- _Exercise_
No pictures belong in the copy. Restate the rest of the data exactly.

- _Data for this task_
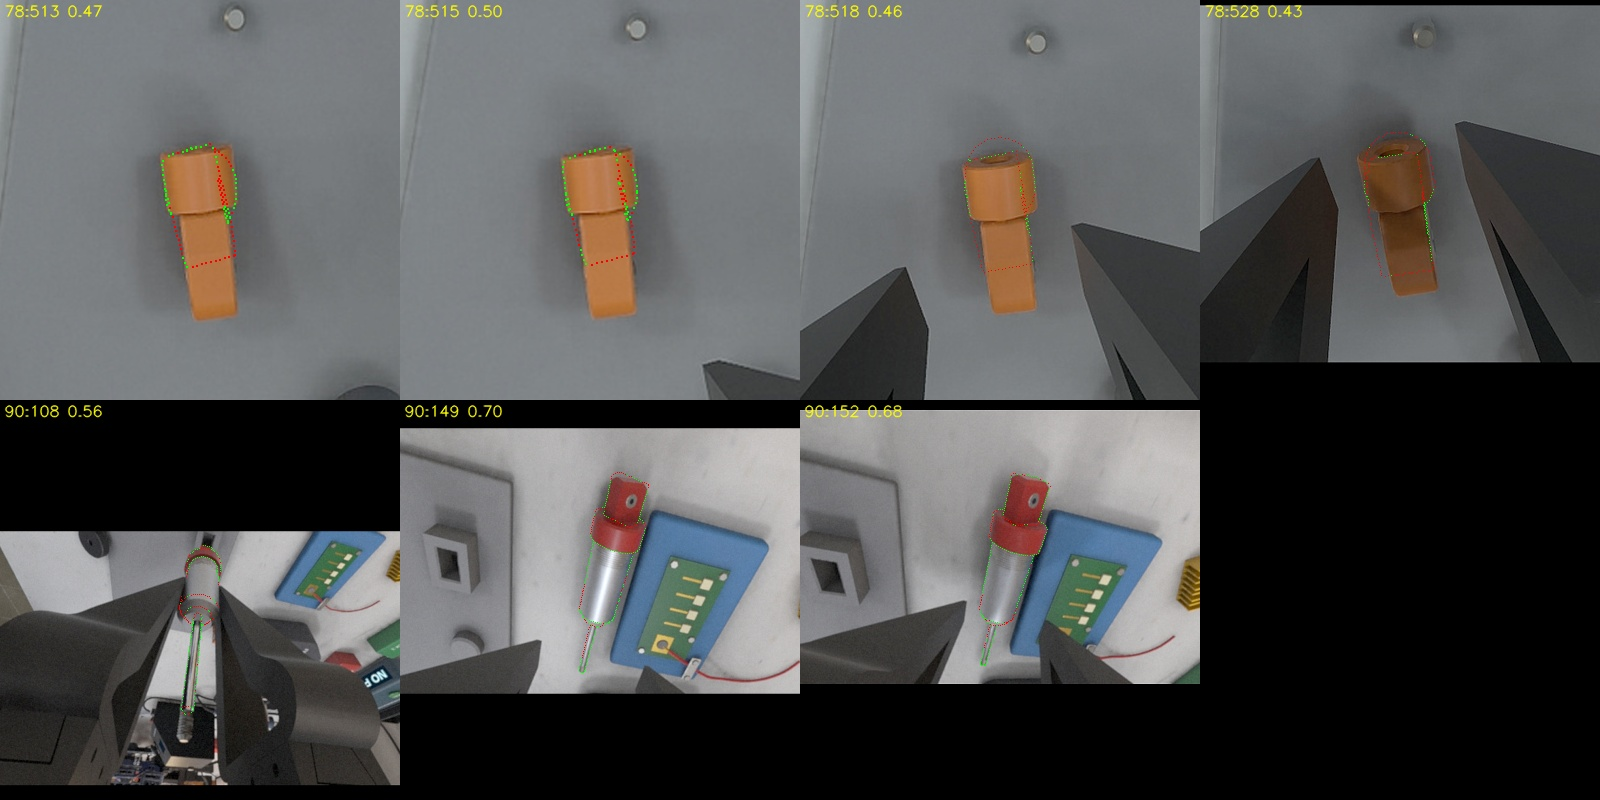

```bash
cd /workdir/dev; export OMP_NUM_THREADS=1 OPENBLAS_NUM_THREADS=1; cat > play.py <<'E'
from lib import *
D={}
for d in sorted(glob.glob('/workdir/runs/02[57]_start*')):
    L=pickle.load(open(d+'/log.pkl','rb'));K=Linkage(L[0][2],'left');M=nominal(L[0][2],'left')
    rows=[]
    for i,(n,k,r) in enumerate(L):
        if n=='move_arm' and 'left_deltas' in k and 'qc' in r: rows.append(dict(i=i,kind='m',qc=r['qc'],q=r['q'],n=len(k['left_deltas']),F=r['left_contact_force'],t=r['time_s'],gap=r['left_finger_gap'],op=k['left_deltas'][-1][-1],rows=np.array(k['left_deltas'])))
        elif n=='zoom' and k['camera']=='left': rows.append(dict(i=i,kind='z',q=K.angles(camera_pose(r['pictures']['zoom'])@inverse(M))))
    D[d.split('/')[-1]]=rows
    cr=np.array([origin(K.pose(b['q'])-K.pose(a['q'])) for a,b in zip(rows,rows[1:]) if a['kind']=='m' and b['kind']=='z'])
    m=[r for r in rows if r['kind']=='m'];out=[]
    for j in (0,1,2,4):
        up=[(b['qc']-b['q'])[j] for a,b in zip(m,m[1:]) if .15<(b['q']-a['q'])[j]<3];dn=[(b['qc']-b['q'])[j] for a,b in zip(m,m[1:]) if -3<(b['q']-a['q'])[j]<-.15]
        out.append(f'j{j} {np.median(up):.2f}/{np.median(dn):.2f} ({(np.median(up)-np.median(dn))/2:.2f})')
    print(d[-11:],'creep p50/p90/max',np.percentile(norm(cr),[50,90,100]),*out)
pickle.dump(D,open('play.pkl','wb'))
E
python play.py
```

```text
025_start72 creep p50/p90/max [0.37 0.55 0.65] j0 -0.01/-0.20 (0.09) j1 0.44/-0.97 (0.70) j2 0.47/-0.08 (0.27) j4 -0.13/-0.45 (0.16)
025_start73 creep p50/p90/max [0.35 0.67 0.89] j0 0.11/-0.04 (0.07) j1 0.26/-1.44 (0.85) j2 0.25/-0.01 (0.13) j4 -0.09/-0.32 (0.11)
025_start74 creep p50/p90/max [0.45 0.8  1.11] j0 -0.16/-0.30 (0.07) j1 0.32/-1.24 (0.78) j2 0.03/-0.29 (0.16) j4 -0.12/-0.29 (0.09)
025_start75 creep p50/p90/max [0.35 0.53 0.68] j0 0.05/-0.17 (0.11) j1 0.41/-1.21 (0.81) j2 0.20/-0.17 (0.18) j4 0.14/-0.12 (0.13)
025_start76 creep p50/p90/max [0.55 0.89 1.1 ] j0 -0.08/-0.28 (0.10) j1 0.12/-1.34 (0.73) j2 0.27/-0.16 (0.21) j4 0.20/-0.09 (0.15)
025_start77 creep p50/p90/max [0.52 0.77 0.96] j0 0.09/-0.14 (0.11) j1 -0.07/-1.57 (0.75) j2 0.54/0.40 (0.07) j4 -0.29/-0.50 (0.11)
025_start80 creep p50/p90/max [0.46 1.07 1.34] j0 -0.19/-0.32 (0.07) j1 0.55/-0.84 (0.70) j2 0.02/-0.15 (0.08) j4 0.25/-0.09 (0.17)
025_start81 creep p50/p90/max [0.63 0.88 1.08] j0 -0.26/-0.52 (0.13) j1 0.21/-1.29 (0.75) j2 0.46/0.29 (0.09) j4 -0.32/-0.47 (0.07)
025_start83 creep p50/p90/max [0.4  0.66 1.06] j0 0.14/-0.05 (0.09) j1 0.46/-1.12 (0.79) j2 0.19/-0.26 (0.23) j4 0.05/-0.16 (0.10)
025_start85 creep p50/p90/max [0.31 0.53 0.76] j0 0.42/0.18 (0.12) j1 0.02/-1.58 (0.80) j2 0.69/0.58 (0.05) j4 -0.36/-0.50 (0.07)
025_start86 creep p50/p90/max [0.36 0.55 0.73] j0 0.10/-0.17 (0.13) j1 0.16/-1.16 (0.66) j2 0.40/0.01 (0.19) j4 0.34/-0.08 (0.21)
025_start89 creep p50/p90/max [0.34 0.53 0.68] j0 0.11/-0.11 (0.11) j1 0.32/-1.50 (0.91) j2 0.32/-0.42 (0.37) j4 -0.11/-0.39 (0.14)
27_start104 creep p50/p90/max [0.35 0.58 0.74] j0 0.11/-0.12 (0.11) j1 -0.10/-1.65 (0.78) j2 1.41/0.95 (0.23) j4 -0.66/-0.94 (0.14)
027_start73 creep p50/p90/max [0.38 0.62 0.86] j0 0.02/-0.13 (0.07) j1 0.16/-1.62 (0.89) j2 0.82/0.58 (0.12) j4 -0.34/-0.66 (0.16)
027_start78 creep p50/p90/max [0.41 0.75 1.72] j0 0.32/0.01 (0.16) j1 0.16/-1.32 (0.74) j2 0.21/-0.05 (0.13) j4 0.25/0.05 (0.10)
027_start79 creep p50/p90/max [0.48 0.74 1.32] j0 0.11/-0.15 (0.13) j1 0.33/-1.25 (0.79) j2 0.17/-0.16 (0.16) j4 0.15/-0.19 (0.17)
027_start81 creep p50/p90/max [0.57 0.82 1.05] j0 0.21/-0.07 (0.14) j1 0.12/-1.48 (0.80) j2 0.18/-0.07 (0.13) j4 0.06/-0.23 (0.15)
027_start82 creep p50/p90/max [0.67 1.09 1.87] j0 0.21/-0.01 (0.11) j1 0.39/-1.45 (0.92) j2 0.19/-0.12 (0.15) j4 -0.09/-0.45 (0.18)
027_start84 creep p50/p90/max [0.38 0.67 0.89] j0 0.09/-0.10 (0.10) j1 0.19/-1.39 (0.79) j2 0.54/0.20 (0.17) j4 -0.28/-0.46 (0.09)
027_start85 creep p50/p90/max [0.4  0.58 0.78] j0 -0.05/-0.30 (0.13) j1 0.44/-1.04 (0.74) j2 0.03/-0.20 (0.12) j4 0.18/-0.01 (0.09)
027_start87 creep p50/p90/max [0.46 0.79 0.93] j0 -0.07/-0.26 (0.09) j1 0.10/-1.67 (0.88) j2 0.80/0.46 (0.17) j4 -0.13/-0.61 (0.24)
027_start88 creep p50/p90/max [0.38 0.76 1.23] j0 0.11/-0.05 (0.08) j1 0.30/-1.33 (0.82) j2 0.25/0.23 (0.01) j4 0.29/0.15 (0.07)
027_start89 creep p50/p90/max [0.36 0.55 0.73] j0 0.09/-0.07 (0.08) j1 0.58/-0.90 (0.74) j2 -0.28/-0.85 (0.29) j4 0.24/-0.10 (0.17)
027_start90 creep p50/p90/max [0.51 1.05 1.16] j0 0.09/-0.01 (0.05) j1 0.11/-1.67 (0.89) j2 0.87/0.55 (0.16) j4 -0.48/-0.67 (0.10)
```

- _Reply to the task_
```bash
cd /workdir/dev; export OMP_NUM_THREADS=1 OPENBLAS_NUM_THREADS=1; cat > play.py <<'E'
from lib import *
D={}
for d in sorted(glob.glob('/workdir/runs/02[57]_start*')):
    L=pickle.load(open(d+'/log.pkl','rb'));K=Linkage(L[0][2],'left');M=nominal(L[0][2],'left')
    rows=[]
    for i,(n,k,r) in enumerate(L):
        if n=='move_arm' and 'left_deltas' in k and 'qc' in r: rows.append(dict(i=i,kind='m',qc=r['qc'],q=r['q'],n=len(k['left_deltas']),F=r['left_contact_force'],t=r['time_s'],gap=r['left_finger_gap'],op=k['left_deltas'][-1][-1],rows=np.array(k['left_deltas'])))
        elif n=='zoom' and k['camera']=='left': rows.append(dict(i=i,kind='z',q=K.angles(camera_pose(r['pictures']['zoom'])@inverse(M))))
    D[d.split('/')[-1]]=rows
    cr=np.array([origin(K.pose(b['q'])-K.pose(a['q'])) for a,b in zip(rows,rows[1:]) if a['kind']=='m' and b['kind']=='z'])
    m=[r for r in rows if r['kind']=='m'];out=[]
    for j in (0,1,2,4):
        up=[(b['qc']-b['q'])[j] for a,b in zip(m,m[1:]) if .15<(b['q']-a['q'])[j]<3];dn=[(b['qc']-b['q'])[j] for a,b in zip(m,m[1:]) if -3<(b['q']-a['q'])[j]<-.15]
        out.append(f'j{j} {np.median(up):.2f}/{np.median(dn):.2f} ({(np.median(up)-np.median(dn))/2:.2f})')
    print(d[-11:],'creep p50/p90/max',np.percentile(norm(cr),[50,90,100]),*out)
pickle.dump(D,open('play.pkl','wb'))
E
python play.py
```

```text
025_start72 creep p50/p90/max [0.37 0.55 0.65] j0 -0.01/-0.20 (0.09) j1 0.44/-0.97 (0.70) j2 0.47/-0.08 (0.27) j4 -0.13/-0.45 (0.16)
025_start73 creep p50/p90/max [0.35 0.67 0.89] j0 0.11/-0.04 (0.07) j1 0.26/-1.44 (0.85) j2 0.25/-0.01 (0.13) j4 -0.09/-0.32 (0.11)
025_start74 creep p50/p90/max [0.45 0.8  1.11] j0 -0.16/-0.30 (0.07) j1 0.32/-1.24 (0.78) j2 0.03/-0.29 (0.16) j4 -0.12/-0.29 (0.09)
025_start75 creep p50/p90/max [0.35 0.53 0.68] j0 0.05/-0.17 (0.11) j1 0.41/-1.21 (0.81) j2 0.20/-0.17 (0.18) j4 0.14/-0.12 (0.13)
025_start76 creep p50/p90/max [0.55 0.89 1.1 ] j0 -0.08/-0.28 (0.10) j1 0.12/-1.34 (0.73) j2 0.27/-0.16 (0.21) j4 0.20/-0.09 (0.15)
025_start77 creep p50/p90/max [0.52 0.77 0.96] j0 0.09/-0.14 (0.11) j1 -0.07/-1.57 (0.75) j2 0.54/0.40 (0.07) j4 -0.29/-0.50 (0.11)
025_start80 creep p50/p90/max [0.46 1.07 1.34] j0 -0.19/-0.32 (0.07) j1 0.55/-0.84 (0.70) j2 0.02/-0.15 (0.08) j4 0.25/-0.09 (0.17)
025_start81 creep p50/p90/max [0.63 0.88 1.08] j0 -0.26/-0.52 (0.13) j1 0.21/-1.29 (0.75) j2 0.46/0.29 (0.09) j4 -0.32/-0.47 (0.07)
025_start83 creep p50/p90/max [0.4  0.66 1.06] j0 0.14/-0.05 (0.09) j1 0.46/-1.12 (0.79) j2 0.19/-0.26 (0.23) j4 0.05/-0.16 (0.10)
025_start85 creep p50/p90/max [0.31 0.53 0.76] j0 0.42/0.18 (0.12) j1 0.02/-1.58 (0.80) j2 0.69/0.58 (0.05) j4 -0.36/-0.50 (0.07)
025_start86 creep p50/p90/max [0.36 0.55 0.73] j0 0.10/-0.17 (0.13) j1 0.16/-1.16 (0.66) j2 0.40/0.01 (0.19) j4 0.34/-0.08 (0.21)
025_start89 creep p50/p90/max [0.34 0.53 0.68] j0 0.11/-0.11 (0.11) j1 0.32/-1.50 (0.91) j2 0.32/-0.42 (0.37) j4 -0.11/-0.39 (0.14)
27_start104 creep p50/p90/max [0.35 0.58 0.74] j0 0.11/-0.12 (0.11) j1 -0.10/-1.65 (0.78) j2 1.41/0.95 (0.23) j4 -0.66/-0.94 (0.14)
027_start73 creep p50/p90/max [0.38 0.62 0.86] j0 0.02/-0.13 (0.07) j1 0.16/-1.62 (0.89) j2 0.82/0.58 (0.12) j4 -0.34/-0.66 (0.16)
027_start78 creep p50/p90/max [0.41 0.75 1.72] j0 0.32/0.01 (0.16) j1 0.16/-1.32 (0.74) j2 0.21/-0.05 (0.13) j4 0.25/0.05 (0.10)
027_start79 creep p50/p90/max [0.48 0.74 1.32] j0 0.11/-0.15 (0.13) j1 0.33/-1.25 (0.79) j2 0.17/-0.16 (0.16) j4 0.15/-0.19 (0.17)
027_start81 creep p50/p90/max [0.57 0.82 1.05] j0 0.21/-0.07 (0.14) j1 0.12/-1.48 (0.80) j2 0.18/-0.07 (0.13) j4 0.06/-0.23 (0.15)
027_start82 creep p50/p90/max [0.67 1.09 1.87] j0 0.21/-0.01 (0.11) j1 0.39/-1.45 (0.92) j2 0.19/-0.12 (0.15) j4 -0.09/-0.45 (0.18)
027_start84 creep p50/p90/max [0.38 0.67 0.89] j0 0.09/-0.10 (0.10) j1 0.19/-1.39 (0.79) j2 0.54/0.20 (0.17) j4 -0.28/-0.46 (0.09)
027_start85 creep p50/p90/max [0.4  0.58 0.78] j0 -0.05/-0.30 (0.13) j1 0.44/-1.04 (0.74) j2 0.03/-0.20 (0.12) j4 0.18/-0.01 (0.09)
027_start87 creep p50/p90/max [0.46 0.79 0.93] j0 -0.07/-0.26 (0.09) j1 0.10/-1.67 (0.88) j2 0.80/0.46 (0.17) j4 -0.13/-0.61 (0.24)
027_start88 creep p50/p90/max [0.38 0.76 1.23] j0 0.11/-0.05 (0.08) j1 0.30/-1.33 (0.82) j2 0.25/0.23 (0.01) j4 0.29/0.15 (0.07)
027_start89 creep p50/p90/max [0.36 0.55 0.73] j0 0.09/-0.07 (0.08) j1 0.58/-0.90 (0.74) j2 -0.28/-0.85 (0.29) j4 0.24/-0.10 (0.17)
027_start90 creep p50/p90/max [0.51 1.05 1.16] j0 0.09/-0.01 (0.05) j1 0.11/-1.67 (0.89) j2 0.87/0.55 (0.16) j4 -0.48/-0.67 (0.10)
```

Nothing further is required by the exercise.